Blind Jack of Knaresborough - Harrogate's unlikely road building expert
John Metcalf, known as 'Blind Jack of Knaresborough', was the first professional road builder to emerge during the Industrial Revolution. Blind from the age of six, he was an accomplished diver, swimmer, card player and fiddler. But he is best known for pioneering 180 miles of turnpike road in the north of England, between 1765 and 1792.
Metcalf lost his sight following a smallpox infection as a child, and was given fiddle lessons as a means of making a living later in life. He also had an affinity for horses, and worked as a horse trader. Despite his blindness, Metcalf took up swimming and diving, fighting cocks, playing cards, riding and even hunting. He knew his local area so well he was paid to work as a guide to visitors.
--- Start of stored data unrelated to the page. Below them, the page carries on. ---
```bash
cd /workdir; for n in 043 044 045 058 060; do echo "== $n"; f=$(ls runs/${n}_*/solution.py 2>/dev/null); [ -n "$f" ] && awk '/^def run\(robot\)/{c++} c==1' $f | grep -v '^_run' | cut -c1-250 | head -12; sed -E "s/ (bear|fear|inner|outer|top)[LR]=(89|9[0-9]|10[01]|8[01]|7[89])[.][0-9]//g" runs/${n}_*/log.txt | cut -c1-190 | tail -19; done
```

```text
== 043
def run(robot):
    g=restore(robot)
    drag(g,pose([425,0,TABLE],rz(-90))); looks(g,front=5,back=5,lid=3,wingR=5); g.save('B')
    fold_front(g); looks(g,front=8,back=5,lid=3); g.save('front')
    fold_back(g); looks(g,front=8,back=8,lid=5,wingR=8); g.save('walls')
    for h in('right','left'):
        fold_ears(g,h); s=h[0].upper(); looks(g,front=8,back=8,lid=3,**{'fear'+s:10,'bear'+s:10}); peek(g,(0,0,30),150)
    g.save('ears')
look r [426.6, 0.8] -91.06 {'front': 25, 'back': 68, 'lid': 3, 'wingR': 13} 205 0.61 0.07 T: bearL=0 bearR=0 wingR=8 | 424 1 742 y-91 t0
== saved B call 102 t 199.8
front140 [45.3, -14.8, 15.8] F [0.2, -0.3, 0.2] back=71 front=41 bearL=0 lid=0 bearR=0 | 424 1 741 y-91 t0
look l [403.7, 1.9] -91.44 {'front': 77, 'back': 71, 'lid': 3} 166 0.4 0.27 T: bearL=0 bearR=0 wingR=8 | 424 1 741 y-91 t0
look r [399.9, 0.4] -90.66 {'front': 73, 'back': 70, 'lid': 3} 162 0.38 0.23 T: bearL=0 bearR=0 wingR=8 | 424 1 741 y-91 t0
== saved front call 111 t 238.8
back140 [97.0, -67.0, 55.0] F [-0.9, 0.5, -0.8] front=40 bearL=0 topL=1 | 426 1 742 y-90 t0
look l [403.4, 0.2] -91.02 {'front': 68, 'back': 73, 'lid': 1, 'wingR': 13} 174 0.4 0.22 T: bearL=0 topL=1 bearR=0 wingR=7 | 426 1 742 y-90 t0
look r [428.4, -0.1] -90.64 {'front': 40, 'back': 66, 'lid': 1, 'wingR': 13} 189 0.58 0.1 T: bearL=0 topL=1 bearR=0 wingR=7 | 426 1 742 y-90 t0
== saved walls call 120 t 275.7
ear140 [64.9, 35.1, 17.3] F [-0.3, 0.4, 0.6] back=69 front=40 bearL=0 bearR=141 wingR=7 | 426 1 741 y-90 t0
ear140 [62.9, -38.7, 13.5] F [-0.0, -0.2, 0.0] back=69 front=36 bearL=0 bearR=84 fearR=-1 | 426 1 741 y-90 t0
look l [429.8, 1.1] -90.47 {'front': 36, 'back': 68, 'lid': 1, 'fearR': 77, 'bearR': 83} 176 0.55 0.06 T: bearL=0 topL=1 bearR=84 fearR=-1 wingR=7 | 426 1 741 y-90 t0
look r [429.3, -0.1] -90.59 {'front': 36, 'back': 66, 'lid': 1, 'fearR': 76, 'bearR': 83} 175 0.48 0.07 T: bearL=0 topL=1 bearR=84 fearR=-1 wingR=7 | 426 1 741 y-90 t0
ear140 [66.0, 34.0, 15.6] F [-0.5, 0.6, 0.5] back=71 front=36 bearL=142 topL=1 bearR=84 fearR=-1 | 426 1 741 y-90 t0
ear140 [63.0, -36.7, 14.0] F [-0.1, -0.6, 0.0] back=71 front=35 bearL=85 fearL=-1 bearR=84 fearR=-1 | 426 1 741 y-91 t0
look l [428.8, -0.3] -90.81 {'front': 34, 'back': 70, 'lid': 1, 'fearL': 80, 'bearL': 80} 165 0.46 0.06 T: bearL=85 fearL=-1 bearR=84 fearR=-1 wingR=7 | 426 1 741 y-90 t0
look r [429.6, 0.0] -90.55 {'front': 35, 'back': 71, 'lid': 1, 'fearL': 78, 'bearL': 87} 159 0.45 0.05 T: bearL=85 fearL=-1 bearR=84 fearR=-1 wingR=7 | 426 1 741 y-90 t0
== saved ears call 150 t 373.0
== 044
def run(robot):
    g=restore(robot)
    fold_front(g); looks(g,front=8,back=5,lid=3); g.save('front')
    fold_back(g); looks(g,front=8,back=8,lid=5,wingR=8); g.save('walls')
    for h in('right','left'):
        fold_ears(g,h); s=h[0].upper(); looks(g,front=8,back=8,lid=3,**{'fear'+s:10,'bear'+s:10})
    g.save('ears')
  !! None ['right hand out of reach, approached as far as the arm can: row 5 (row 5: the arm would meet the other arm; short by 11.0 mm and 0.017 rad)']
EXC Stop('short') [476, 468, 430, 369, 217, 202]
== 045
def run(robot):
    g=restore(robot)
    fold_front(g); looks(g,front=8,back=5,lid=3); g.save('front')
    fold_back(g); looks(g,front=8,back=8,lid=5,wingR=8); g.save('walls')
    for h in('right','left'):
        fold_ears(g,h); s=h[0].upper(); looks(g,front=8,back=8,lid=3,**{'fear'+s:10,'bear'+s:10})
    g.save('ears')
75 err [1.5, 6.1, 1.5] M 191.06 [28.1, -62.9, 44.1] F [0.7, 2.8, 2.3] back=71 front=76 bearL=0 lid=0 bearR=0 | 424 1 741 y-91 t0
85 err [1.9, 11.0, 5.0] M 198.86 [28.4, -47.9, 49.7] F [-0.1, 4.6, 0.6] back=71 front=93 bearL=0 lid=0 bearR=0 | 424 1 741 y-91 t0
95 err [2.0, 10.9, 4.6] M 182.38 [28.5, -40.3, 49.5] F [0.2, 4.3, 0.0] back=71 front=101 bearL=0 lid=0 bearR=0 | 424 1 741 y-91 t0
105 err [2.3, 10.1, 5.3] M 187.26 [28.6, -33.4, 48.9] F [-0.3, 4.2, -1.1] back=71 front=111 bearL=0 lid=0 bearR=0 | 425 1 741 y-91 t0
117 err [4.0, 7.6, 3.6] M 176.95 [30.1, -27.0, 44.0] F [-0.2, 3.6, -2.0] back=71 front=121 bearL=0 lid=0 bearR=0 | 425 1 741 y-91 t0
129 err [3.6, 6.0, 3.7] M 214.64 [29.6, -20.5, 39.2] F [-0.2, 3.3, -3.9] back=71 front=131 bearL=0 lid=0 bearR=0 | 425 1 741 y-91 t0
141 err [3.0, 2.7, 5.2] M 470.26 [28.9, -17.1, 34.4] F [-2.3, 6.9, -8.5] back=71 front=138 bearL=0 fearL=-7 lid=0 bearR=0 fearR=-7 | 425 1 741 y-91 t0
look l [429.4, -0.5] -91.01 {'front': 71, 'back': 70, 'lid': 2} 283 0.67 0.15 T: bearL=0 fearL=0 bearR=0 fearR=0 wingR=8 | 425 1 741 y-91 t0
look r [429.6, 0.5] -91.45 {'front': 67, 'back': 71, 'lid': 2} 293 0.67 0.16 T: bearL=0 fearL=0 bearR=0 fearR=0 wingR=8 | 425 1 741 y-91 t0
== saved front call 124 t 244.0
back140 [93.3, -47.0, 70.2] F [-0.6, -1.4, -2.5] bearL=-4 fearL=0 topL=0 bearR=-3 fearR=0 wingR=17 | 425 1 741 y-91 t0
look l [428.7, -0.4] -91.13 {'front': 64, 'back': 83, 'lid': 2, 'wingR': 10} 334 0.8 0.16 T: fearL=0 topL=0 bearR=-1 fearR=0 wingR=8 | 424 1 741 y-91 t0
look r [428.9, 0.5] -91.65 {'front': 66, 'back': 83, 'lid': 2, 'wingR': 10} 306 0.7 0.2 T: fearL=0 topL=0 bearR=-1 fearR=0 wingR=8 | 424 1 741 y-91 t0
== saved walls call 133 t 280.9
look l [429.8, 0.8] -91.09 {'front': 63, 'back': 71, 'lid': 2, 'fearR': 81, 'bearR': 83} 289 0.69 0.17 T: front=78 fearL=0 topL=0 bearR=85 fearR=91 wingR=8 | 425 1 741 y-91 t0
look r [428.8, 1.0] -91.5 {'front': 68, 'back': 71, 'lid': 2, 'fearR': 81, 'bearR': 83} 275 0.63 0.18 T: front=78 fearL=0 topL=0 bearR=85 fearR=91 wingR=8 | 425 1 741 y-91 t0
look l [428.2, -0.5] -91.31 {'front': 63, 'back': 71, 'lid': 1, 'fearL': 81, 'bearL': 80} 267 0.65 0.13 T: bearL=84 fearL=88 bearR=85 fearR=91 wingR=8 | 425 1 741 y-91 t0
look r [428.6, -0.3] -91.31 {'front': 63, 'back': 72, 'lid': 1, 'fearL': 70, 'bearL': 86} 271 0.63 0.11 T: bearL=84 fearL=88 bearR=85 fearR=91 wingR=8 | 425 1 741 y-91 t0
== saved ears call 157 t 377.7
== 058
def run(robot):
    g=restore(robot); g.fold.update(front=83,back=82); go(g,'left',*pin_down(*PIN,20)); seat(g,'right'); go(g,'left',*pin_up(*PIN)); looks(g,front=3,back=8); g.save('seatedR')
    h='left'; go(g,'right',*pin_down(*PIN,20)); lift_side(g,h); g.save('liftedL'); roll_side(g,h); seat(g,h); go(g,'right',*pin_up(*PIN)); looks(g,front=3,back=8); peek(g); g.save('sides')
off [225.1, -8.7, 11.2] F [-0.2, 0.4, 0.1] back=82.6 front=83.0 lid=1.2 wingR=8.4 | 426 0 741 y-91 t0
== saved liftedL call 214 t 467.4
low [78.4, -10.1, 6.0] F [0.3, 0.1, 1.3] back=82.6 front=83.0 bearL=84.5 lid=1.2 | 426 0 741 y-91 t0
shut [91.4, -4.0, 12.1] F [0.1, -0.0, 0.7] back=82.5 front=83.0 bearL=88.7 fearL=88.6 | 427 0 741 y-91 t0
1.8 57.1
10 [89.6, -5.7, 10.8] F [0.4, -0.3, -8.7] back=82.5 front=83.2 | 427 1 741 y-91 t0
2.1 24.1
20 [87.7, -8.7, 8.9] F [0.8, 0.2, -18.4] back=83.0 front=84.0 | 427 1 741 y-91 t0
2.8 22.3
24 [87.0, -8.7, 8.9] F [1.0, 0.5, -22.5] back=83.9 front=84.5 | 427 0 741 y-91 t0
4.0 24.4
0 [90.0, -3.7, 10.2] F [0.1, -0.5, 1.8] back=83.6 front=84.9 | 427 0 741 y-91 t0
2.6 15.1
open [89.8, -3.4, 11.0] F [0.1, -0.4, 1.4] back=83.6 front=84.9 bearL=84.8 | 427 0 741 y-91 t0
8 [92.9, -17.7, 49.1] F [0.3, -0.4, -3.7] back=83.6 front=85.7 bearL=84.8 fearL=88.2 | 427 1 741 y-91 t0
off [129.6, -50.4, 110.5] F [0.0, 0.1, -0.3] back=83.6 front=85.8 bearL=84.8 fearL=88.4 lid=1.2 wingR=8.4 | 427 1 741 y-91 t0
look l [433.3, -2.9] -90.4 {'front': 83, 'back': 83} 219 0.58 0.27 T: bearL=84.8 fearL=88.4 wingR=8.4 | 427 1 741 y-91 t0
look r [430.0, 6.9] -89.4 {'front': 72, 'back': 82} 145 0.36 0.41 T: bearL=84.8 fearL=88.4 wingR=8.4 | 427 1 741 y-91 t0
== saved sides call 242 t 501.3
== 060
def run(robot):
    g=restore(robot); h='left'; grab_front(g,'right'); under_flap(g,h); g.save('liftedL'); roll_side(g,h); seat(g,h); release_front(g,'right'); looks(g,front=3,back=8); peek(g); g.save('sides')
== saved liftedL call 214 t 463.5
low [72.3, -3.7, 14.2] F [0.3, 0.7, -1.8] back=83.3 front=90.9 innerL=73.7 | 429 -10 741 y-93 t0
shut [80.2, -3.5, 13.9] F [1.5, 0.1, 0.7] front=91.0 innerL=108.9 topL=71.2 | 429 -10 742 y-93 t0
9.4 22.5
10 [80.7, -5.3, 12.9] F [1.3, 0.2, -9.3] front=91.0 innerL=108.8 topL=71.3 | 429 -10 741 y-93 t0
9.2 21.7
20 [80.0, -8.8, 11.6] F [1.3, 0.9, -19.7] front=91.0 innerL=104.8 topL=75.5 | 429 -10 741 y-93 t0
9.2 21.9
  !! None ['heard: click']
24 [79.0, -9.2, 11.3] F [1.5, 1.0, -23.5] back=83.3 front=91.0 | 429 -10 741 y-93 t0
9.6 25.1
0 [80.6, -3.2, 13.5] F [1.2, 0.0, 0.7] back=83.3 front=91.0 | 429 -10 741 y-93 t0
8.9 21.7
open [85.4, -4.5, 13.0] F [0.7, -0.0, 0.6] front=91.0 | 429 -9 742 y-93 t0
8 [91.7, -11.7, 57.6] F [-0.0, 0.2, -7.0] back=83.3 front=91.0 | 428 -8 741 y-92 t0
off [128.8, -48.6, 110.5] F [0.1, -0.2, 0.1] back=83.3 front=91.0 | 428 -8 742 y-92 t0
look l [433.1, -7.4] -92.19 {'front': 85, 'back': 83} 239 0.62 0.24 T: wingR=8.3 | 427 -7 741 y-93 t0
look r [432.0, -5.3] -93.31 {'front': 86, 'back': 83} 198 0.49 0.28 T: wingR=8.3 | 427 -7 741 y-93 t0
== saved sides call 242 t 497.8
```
Metcalf also worked as a carrier, using a four-wheeled chaise and a one-horse chair to take his customers on journeys. In 1745 he bought a stone wagon and worked it between York and Knaresborough. By 1754 his business had grown into a stagecoach line.
In 1765 Parliament passed an act that authorised the building of toll roads in the Knaresborough area. Metcalf utilised his practical experience as a carrier, and won a contract to build a 3-mile road from Harrogate to Boroughbridge. This was the start of his extensive road-building. Many of his routes still survive today, for example as parts of the A59 and the A61.
Metcalf believed that a good road should be well-drained, and designed a way to build roads across bogs, using a series of rafts to support the surfacing. This established his reputation as an excellent road builder because other engineers believed it could not be done. Consequently, Metcalf became known as one of the fathers of modern road construction, along with Thomas Telford and John MacAdam.
Blind Jack died aged 92 in 1810. In 2009 a statue of him was installed in Knaresborough market square, and in 2017, the Harrogate Southern Bypass was named 'John Metcalf Way'.